I am close to finishing my summer writing courses. So, so close, and yet… so far. One long piece of creative non-fiction, one 1500-word research essay (with a proposal – how is that long enough for any real research? Whatever. I’ll take it.) and one 500-word close reading. I can get this done. 

In the meantime, I am amusing myself and, hopefully, the poor “tutors” who have to read these assignments day in and day out. It was with them in mind that I wrote the following slice of life. The assignment calls for a one-paragraph summary of both sides of “a specific, local debate” in under 250 words. I had to present the two sides in an objective, neutral manner. I decided to go extremely specific and local…
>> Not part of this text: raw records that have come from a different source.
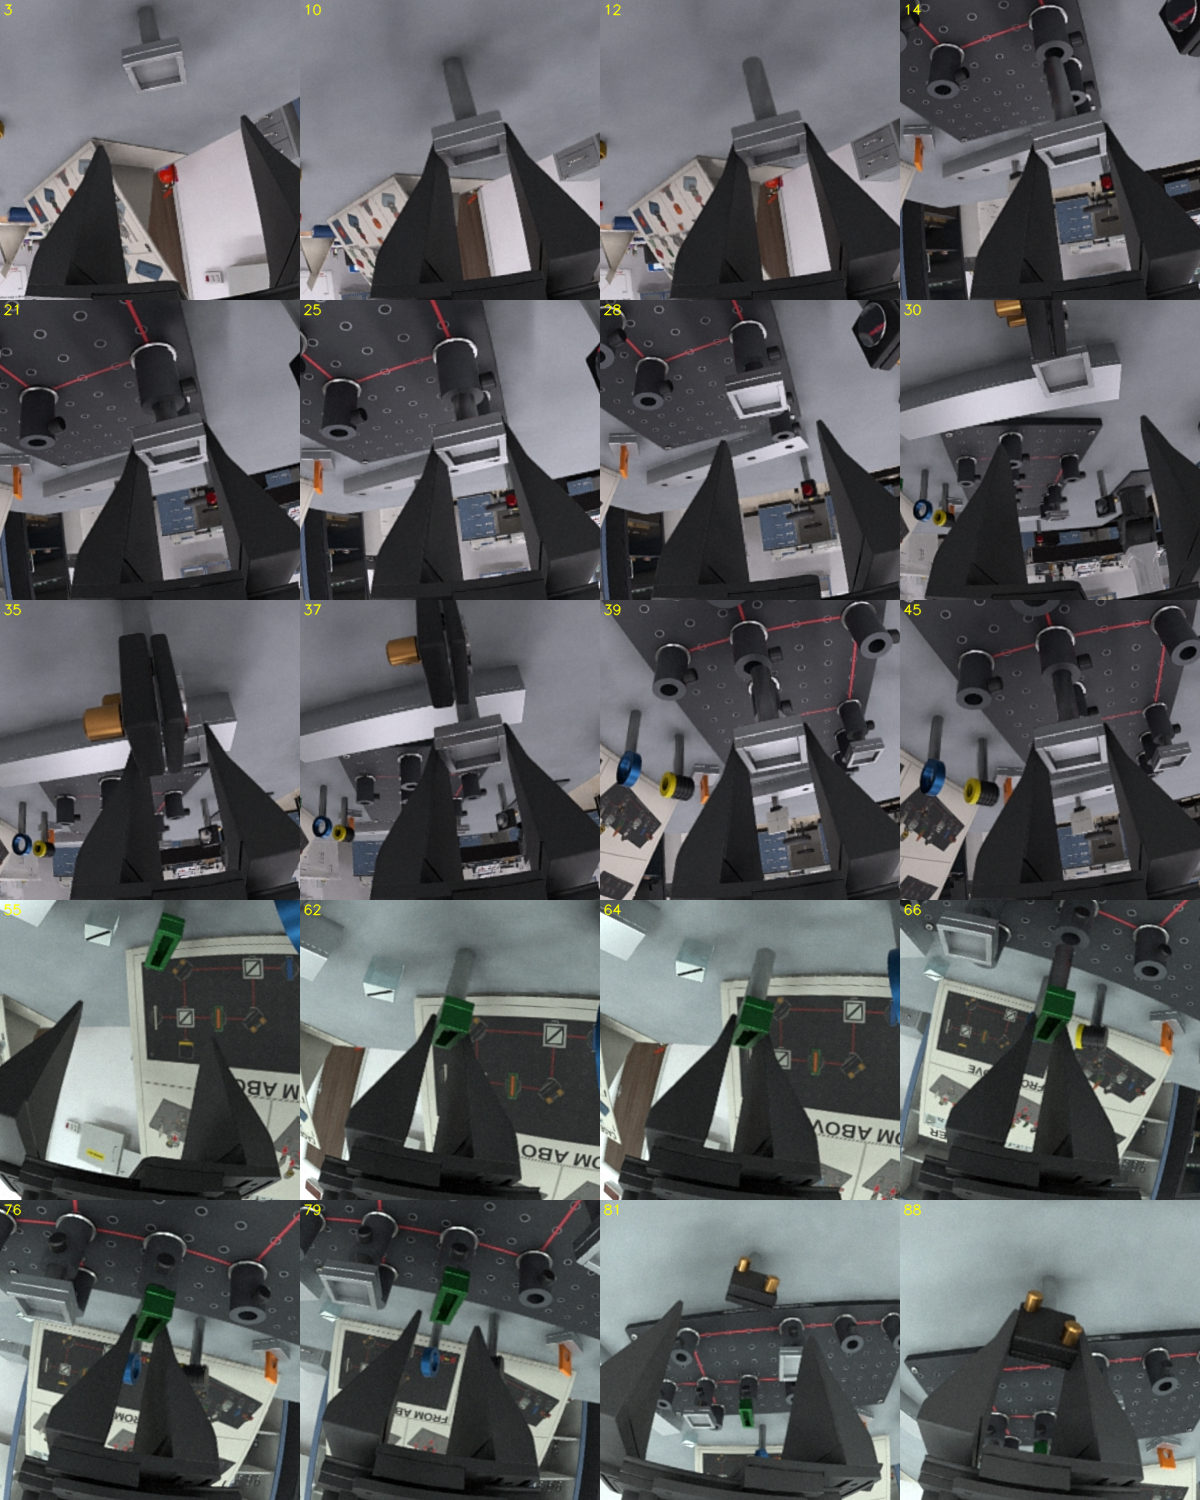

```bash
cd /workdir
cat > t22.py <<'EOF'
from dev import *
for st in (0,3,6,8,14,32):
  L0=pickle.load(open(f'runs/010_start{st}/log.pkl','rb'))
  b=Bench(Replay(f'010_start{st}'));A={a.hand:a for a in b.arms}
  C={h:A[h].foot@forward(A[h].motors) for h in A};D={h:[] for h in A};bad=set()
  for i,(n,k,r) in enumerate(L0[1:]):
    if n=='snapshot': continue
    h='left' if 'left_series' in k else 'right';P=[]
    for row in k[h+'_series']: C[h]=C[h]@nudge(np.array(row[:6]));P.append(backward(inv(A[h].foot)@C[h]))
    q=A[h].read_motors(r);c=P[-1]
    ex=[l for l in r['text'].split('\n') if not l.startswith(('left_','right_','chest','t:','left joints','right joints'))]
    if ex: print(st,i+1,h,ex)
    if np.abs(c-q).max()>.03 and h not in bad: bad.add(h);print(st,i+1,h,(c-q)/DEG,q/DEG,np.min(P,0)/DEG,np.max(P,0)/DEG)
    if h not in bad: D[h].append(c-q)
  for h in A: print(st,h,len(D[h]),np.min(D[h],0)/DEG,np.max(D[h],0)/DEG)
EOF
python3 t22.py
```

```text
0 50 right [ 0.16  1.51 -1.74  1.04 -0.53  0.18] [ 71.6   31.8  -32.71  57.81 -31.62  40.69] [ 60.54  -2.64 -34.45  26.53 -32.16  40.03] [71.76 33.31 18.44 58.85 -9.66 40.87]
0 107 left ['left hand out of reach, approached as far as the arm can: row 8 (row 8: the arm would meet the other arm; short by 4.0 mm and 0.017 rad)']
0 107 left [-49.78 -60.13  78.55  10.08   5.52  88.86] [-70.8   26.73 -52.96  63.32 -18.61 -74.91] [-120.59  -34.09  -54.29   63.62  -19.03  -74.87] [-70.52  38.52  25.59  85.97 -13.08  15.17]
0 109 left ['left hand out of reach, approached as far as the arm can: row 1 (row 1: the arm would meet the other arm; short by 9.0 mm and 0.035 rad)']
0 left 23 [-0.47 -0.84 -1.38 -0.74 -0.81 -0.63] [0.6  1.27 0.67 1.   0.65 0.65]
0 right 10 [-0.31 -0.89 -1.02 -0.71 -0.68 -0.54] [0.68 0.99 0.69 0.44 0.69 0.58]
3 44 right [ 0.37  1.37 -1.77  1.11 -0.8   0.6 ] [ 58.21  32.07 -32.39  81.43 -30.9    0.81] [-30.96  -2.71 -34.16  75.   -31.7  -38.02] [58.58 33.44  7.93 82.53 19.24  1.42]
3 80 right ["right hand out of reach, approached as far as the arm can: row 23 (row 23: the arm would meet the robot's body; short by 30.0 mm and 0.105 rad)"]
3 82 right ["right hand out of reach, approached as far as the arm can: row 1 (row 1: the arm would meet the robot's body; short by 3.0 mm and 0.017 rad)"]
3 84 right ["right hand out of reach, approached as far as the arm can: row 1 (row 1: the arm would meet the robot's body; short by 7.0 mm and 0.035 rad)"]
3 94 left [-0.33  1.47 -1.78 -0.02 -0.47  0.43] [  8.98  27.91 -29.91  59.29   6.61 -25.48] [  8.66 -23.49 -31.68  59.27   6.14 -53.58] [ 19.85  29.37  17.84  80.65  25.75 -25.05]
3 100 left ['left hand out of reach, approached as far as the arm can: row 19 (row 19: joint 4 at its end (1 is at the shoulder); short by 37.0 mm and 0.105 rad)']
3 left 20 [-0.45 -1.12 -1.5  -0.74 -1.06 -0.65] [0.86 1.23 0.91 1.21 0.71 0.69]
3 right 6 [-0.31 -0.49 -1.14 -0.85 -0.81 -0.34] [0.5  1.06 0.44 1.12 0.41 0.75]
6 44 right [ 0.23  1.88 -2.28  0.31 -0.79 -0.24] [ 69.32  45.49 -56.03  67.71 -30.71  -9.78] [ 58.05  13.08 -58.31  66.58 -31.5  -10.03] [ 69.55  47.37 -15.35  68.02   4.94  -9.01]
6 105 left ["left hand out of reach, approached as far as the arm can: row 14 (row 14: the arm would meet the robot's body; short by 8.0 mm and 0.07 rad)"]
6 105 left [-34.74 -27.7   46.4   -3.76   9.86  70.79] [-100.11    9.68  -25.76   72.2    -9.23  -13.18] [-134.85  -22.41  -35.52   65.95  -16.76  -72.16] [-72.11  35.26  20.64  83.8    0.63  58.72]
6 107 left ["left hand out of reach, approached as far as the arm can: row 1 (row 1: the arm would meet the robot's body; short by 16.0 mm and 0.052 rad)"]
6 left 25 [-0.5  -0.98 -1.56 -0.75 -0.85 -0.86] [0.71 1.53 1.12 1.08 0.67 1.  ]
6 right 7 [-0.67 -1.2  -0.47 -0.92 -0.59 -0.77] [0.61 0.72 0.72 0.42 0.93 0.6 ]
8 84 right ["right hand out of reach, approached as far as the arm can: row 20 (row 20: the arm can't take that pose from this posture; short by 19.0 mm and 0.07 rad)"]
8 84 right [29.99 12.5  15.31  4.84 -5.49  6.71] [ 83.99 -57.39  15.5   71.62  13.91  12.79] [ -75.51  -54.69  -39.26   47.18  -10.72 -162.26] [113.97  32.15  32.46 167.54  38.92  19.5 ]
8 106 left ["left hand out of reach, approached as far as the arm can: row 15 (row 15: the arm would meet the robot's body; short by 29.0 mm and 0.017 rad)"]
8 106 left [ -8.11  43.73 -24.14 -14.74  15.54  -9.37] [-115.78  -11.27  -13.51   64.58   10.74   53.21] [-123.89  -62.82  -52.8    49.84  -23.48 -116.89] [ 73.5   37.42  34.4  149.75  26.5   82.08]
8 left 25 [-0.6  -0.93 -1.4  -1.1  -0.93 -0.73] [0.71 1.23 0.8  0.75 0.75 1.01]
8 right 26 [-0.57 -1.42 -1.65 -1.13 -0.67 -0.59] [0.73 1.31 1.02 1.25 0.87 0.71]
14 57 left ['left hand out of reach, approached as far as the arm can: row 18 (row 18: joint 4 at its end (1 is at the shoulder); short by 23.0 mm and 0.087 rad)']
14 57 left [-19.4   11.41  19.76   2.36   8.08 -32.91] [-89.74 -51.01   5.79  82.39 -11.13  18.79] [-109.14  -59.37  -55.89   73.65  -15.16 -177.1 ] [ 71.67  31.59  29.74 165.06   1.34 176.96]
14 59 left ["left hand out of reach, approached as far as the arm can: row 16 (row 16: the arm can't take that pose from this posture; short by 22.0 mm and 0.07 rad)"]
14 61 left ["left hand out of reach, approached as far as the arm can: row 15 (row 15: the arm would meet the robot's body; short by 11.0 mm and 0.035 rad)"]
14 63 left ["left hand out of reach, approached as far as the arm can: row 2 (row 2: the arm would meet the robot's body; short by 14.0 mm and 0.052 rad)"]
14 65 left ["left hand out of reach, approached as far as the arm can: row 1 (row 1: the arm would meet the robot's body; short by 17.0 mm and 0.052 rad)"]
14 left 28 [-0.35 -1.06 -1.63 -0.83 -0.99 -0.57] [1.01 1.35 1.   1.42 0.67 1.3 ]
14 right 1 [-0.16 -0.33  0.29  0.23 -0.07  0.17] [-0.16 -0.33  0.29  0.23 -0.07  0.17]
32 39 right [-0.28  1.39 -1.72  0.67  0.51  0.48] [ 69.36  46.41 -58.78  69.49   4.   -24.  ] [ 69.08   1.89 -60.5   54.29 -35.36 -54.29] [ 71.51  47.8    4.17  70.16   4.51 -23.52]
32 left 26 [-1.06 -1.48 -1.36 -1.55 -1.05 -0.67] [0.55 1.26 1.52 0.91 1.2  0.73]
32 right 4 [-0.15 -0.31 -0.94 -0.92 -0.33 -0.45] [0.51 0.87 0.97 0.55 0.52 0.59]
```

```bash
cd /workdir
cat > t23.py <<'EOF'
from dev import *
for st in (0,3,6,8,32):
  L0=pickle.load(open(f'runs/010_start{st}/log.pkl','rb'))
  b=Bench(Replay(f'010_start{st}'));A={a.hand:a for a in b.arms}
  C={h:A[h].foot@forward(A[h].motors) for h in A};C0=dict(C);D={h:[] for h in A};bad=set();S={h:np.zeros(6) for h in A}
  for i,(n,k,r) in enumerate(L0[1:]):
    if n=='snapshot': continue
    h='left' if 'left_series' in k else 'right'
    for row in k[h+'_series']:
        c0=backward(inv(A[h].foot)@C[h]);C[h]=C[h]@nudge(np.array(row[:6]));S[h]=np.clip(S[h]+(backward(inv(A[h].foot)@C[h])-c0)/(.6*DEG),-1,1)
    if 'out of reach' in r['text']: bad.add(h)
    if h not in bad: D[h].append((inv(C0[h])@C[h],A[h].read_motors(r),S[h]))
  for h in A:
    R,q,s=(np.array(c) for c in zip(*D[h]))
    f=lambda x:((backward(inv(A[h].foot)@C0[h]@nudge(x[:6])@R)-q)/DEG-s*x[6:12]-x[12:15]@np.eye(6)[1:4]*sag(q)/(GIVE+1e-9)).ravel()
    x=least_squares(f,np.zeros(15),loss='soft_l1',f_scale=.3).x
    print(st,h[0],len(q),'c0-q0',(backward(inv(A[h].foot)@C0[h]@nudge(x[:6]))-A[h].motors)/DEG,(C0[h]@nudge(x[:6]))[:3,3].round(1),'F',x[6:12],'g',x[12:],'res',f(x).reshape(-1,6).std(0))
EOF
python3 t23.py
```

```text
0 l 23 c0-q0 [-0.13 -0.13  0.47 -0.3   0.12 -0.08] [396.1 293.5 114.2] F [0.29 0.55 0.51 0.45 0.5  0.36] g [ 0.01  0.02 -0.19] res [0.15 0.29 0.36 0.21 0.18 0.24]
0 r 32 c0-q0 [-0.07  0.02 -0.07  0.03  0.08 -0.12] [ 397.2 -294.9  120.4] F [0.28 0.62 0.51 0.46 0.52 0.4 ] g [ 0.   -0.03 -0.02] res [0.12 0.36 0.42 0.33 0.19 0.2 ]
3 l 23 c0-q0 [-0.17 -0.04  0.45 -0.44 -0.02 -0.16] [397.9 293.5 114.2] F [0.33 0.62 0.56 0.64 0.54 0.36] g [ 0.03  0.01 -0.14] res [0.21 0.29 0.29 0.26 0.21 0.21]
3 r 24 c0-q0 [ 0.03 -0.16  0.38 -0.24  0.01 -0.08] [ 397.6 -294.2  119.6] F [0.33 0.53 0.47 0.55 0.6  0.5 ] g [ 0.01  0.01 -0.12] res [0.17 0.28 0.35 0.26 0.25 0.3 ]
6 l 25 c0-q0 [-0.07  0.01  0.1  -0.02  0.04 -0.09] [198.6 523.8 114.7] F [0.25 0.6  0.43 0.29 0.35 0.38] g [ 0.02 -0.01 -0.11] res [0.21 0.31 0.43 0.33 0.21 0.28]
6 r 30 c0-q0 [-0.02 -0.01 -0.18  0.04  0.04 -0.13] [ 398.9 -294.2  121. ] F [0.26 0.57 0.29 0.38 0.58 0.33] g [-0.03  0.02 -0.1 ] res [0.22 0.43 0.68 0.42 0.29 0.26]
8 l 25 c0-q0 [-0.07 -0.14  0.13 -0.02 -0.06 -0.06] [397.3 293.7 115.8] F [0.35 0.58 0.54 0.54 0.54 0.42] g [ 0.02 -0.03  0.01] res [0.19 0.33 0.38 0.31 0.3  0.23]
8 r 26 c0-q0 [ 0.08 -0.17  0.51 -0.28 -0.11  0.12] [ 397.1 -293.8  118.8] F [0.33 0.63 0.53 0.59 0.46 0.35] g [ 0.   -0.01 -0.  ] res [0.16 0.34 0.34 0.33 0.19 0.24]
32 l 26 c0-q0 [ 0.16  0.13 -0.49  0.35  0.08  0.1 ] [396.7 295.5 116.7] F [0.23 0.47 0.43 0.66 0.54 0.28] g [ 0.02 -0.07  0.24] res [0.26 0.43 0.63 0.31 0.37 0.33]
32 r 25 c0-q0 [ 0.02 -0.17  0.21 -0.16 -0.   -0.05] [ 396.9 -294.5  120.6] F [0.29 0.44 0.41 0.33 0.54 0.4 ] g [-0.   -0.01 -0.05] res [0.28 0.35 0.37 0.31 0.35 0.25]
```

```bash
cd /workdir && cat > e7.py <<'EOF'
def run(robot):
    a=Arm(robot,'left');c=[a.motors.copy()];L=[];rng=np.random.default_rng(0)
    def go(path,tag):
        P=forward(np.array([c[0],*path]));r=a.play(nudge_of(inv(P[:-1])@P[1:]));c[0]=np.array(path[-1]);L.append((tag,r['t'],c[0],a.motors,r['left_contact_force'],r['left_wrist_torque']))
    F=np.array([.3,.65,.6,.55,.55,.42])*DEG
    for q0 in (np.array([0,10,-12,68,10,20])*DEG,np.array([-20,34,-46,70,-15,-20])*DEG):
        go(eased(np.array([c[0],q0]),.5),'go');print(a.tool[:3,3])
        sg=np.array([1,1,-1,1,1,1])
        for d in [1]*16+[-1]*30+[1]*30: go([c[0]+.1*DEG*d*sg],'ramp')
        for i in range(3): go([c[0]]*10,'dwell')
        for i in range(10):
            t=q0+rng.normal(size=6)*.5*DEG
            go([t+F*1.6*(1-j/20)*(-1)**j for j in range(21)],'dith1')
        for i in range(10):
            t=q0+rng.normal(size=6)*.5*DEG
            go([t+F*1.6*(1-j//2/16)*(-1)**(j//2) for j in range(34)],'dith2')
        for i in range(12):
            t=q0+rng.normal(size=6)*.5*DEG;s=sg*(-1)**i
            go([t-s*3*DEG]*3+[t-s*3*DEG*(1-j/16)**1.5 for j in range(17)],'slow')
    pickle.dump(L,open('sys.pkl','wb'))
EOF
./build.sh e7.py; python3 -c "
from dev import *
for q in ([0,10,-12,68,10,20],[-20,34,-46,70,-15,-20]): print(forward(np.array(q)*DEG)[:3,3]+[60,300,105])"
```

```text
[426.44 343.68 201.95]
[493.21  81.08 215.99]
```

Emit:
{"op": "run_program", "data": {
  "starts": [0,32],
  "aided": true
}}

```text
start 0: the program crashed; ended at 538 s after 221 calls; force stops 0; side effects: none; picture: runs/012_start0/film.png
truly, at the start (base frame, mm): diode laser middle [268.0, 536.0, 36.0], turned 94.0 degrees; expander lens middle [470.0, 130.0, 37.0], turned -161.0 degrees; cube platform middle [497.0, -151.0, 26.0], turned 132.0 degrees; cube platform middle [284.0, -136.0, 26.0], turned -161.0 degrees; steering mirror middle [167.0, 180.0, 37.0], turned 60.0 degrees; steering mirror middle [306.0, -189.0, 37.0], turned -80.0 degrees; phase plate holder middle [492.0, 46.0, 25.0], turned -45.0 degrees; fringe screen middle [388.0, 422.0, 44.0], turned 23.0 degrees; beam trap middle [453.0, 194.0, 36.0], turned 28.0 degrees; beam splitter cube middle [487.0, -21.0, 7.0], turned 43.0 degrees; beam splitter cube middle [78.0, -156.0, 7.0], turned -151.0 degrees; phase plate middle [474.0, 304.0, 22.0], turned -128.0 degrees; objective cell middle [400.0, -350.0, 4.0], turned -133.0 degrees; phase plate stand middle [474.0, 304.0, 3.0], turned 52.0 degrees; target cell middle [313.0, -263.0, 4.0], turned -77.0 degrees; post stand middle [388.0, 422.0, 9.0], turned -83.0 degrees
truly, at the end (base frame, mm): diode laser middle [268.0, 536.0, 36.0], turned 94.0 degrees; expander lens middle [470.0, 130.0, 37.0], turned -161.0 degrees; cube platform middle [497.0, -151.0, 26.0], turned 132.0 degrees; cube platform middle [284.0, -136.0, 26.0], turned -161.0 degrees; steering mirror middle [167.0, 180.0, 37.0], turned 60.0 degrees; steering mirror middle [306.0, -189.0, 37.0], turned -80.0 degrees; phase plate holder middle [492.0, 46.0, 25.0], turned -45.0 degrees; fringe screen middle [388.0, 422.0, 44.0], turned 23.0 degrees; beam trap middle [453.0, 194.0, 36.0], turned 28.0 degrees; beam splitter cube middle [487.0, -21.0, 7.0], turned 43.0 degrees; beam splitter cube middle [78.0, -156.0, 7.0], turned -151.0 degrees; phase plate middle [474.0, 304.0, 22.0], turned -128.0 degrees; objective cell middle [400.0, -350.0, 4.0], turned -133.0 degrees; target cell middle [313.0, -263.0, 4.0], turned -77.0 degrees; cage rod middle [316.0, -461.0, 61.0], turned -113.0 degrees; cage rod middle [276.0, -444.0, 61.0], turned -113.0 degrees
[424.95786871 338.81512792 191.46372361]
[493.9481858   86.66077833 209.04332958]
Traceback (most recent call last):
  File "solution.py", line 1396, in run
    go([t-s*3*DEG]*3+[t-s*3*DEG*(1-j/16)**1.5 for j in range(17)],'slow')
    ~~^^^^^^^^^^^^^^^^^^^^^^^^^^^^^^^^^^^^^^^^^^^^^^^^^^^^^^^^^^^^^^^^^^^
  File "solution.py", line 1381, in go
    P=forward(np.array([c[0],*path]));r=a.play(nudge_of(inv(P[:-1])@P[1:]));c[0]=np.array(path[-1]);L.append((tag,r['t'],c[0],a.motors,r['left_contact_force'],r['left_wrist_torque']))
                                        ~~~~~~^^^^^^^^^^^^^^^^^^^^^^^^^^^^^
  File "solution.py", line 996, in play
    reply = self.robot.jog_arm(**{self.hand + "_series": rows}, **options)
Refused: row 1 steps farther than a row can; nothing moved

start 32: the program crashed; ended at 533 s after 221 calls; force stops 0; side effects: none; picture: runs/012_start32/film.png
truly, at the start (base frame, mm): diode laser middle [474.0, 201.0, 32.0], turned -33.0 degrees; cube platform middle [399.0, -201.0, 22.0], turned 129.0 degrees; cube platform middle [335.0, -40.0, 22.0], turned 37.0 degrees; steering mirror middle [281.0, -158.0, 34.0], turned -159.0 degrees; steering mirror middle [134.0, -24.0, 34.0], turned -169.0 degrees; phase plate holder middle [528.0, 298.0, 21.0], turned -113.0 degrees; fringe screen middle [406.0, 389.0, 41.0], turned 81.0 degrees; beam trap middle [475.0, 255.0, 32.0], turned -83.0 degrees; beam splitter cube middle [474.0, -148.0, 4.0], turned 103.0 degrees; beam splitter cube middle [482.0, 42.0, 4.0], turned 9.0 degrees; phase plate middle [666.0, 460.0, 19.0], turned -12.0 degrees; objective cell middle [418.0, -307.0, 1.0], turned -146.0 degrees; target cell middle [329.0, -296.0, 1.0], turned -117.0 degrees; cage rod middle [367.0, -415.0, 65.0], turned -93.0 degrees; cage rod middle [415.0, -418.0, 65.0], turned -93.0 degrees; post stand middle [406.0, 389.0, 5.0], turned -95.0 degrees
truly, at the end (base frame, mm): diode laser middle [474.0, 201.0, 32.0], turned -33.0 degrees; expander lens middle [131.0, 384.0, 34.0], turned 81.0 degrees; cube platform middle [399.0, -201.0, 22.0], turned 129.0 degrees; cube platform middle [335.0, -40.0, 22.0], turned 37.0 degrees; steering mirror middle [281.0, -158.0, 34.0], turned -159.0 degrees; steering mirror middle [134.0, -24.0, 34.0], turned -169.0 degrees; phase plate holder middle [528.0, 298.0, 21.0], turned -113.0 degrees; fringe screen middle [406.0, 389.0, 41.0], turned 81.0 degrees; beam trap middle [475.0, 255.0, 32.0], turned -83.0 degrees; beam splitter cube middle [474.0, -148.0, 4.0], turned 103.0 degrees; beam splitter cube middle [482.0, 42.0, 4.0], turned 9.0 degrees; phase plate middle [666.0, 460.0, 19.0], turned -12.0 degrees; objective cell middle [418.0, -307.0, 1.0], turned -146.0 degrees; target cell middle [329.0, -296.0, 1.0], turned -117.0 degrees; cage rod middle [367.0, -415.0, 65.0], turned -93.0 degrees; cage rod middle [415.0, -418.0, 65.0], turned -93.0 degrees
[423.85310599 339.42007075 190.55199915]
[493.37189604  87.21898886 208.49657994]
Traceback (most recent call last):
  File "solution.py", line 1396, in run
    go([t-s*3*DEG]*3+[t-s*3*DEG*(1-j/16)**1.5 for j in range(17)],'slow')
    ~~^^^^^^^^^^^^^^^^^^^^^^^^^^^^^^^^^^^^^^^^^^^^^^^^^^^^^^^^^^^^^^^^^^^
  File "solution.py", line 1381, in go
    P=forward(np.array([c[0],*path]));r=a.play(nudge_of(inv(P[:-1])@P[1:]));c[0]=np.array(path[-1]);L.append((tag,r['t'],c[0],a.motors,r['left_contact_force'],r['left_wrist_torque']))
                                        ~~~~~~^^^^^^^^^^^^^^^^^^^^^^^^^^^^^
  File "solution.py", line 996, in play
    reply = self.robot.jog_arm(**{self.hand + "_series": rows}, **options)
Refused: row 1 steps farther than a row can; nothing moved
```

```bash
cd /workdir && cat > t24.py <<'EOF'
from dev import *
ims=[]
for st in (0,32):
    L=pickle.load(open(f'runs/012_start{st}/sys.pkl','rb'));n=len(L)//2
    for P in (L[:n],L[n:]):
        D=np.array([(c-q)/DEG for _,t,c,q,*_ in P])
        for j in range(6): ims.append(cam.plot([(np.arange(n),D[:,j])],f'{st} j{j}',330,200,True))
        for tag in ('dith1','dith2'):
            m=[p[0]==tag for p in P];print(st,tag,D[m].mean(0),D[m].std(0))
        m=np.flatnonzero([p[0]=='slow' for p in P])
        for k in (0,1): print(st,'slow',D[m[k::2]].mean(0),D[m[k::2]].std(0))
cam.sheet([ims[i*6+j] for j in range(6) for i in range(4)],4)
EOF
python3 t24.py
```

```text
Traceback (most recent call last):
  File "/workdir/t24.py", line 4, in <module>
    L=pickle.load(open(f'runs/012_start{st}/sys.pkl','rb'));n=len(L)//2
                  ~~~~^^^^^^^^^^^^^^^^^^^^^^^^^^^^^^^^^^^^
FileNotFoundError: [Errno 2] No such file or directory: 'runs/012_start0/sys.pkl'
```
Debate: What Is That in the Sky?

The debate in our car is heated: is the giant glowing white orb that we see in the sky above us the moon or is it something else? The person taking the affirmative position states that it is the moon and develops her argument relying almost exclusively on logos. She begins with a concession, acknowledging that the glowing orb does, in fact, look larger than usual, which is part of what attracted the attention of the passengers in the car. She continues to support the affirmative position by pointing out that, despite its size, the orb is in the place where the moon is usually seen, looks like the moon, and appears to be moving along the moon’s expected trajectory. Finally, the person in the affirmative attempts to use ethos, pointing out that years of experience in observing the moon makes her a credible source for determining if the orb is, in fact, the moon. For these reasons, the affirmative asserts that this is the moon. The person defending the negative position contends that what they are seeing is not the moon. This argument, too, relies largely on logos. For one, he argues, what they see in the sky right now is clearly much larger than the moon. The person assuming the negative position points out that he has never seen a moon this large. He then refers to authority, maintaining that “someone” recently read him a book about planets and that planets are, in fact, very large. He concludes his point by reminding his opponent that he, too, has seen the moon many times, which gives him vast experiential knowledge, if not quite as much as the other side. He closes with a clear statement of position: “I know a lot about moons, and that is not the moon.” In summary, the affirmative position is that the large, white, glowing orb in the sky is the moon; the negative position is that it is not the moon but, more likely, a planet.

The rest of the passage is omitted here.